Member-only story

Things Are Bad. They Can Always Get Worse.

Mike Weisser
4 min readOct 7, 2022

--

In September 1954, I started 5th grade at West Elementary School in Washington, D.C. I had been attending West School since 1950 when I was enrolled in the 1st grade. When I walked to school on the September day in 1954, I expected to see more or less the same kids that I had seen every year for the previous four years.

But when I walked into the classroom for the first day of the 5th grade, I hardly knew anyone at all. And not only were most of my classmates a different group of boys and girls, but they were also Black instead of White.

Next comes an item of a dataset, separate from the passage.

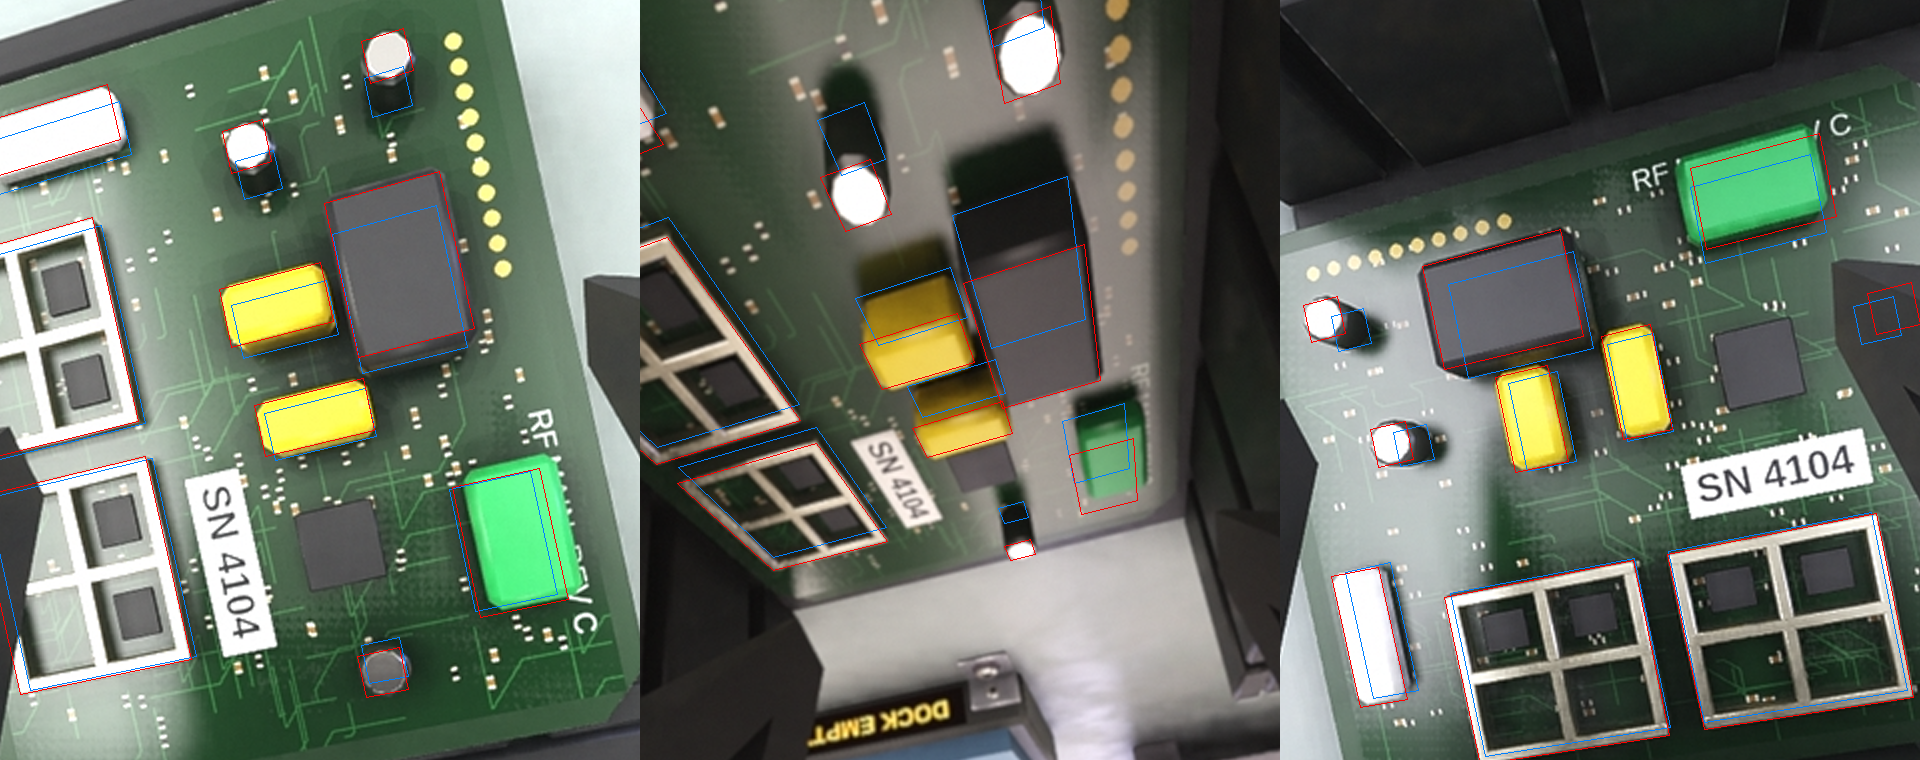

The year before, the Court had issued the Brown v. Board of Education decision which said that segregated schools weren’t equal schools, which meant the D.C. schools could no longer be segregated, and things had to change. Thanks to Harry Truman, the Federal Government had already integrated its workforce, so integrating the public schools on Federal property would take place right away.

Most of the White kids who had been my classmates were now students in segregated schools outside of the District, because their parents moved the minute that Blacks started buying houses in White sections of D.C.

Over the next twenty years, the issue of integrating schools and the whole question of Black-White relations was probably the dominant domestic question with Martin Luther King on one side and George Wallace on the other. Guess who won?

--

--

Mike Weisser
Mike Weisser

Written by Mike Weisser

Former college professor, IT Vice-President, bone fide gun nut, https://www.teeteepress.net/

Responses (2)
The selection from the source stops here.